Regulation of in-service safety for automated vehicles: due diligence obligations for Australian ADSE executive officers

By Adrian Kuti, Simon Ellis
17 Dec 2020
Although executive officers could have new obligations under the NTC proposal, Australian-based ADSE officers who are not in a position to influence ADS safety will not be liable for managing risks that are outside of their control.

A national automated vehicle safety law in Australia is currently being developed, with further recommendations set to be made in the first half of 2021. A key recommendation from the National Transport Commission (NTC) is that executive officers of entities responsible for importing automated vehicles hold some responsibility for the in-service safety of automated vehicles.

In practice, much of the responsibility for in-service safety of automated vehicles is likely to be placed on the manufacturer, but under the proposed approach, executive officers of automated vehicle importers may also be required to ensure compliance with any new obligations relating to automated vehicles, and may be held liable for failures to take reasonable actions to ensure such compliance.

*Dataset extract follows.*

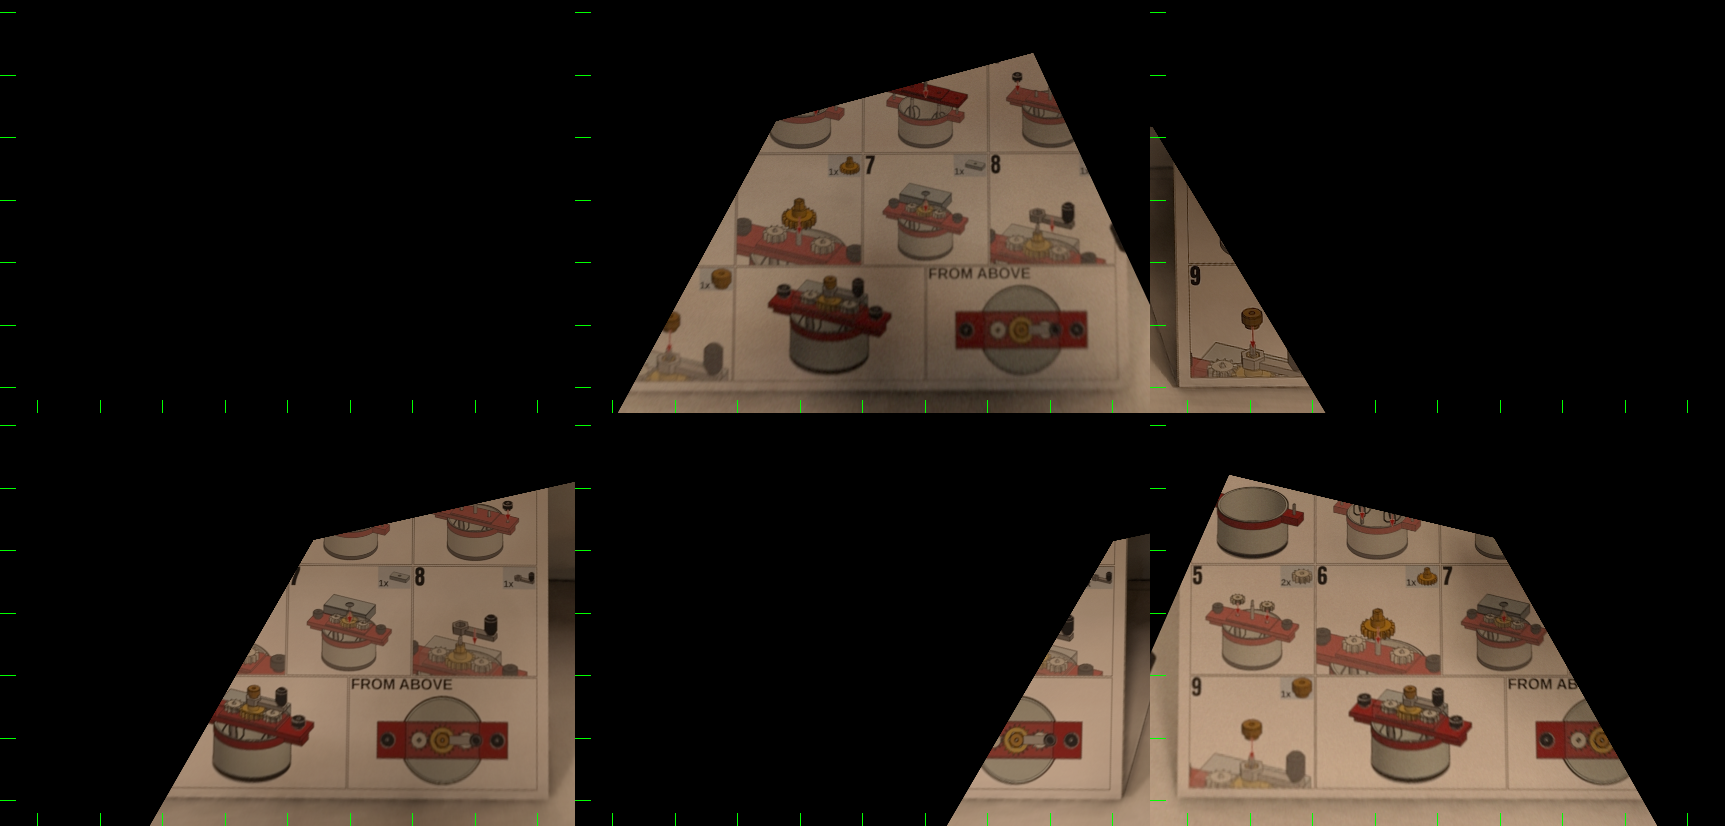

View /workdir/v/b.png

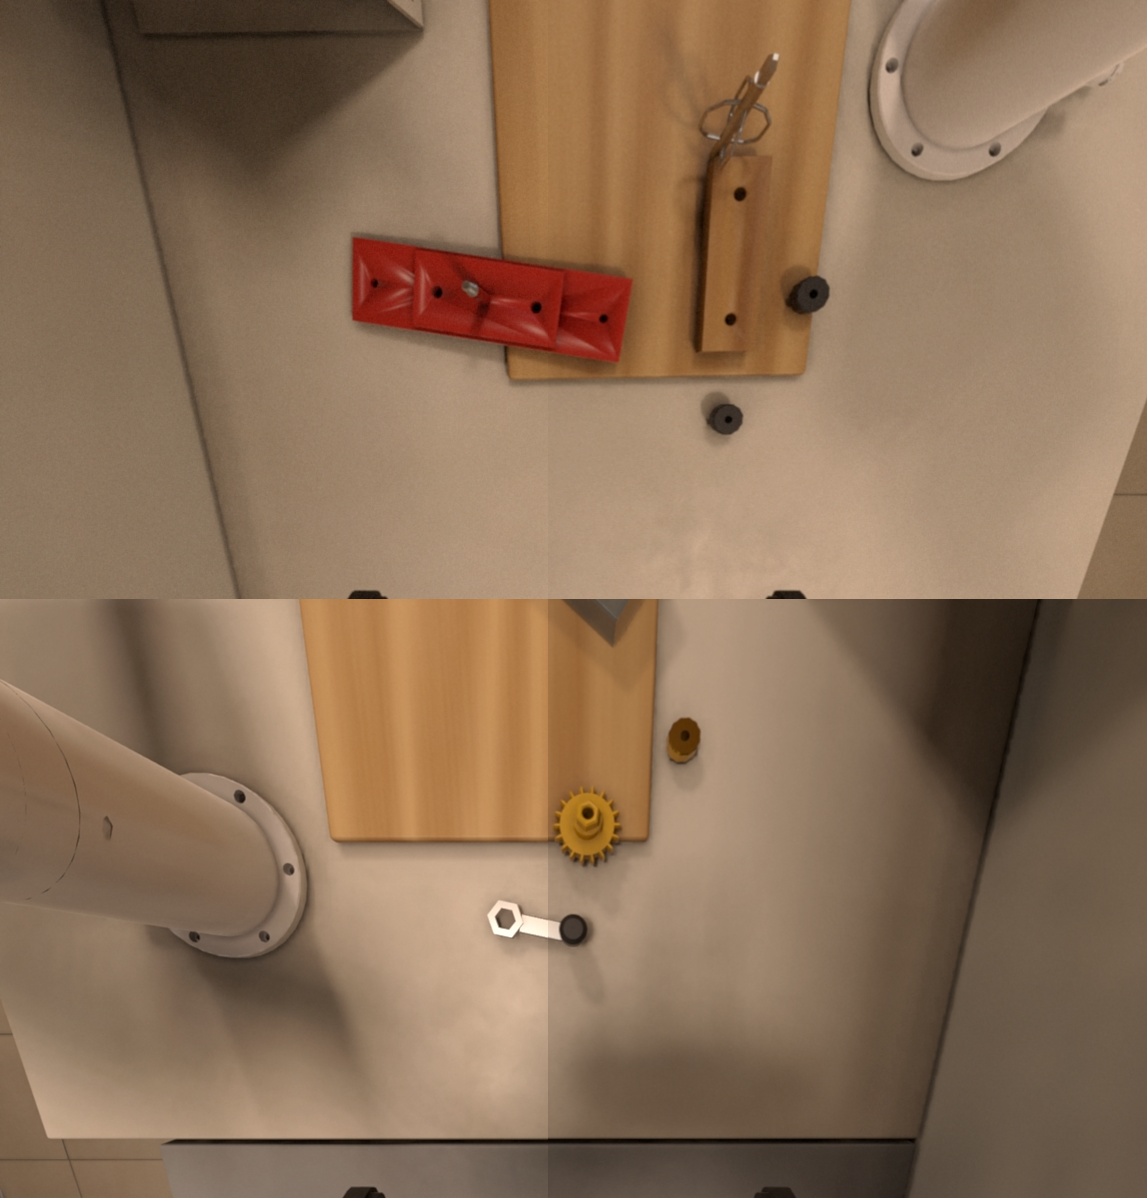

Background: the NTC's proposals and discussion paper

Since January 2019, the NTC has been developing and assessing a range of regulatory options to assure the safe operation of automated vehicles while they are in service. Following a series of consultations, the NTC recommended a regulatory approach to the Commonwealth, State, Territory and New Zealand Ministers making up the Transport and Infrastructure Council. This approach includes a specialised national regulator, a general safety duty on Automated Driving System Entities (ADSEs)[1] and due diligence obligations on executive officers of ADSEs to ensure ADSEs comply with their general safety duty.

For practical purposes, an ADSE is, in most cases, likely to be the national sales company responsible for importing and distributing the relevant Automated Vehicles in Australia.

In June 2020, transport ministers agreed with the NTC's recommended approach to regulating automated vehicles when they are commercially deployed on Australian roads, via a national regulator and a national law, supported by a general safety duty, and tasked the NTC with working in partnership with Australian governments to further develop the blueprint for a national automated vehicle safety law. One of the key questions to be decided is what obligations should be imposed on the original vehicle manufacturers and what obligations should be additionally imposed on executive officers in Australia to ensure importers comply with the general safety duty for in-service automated vehicles.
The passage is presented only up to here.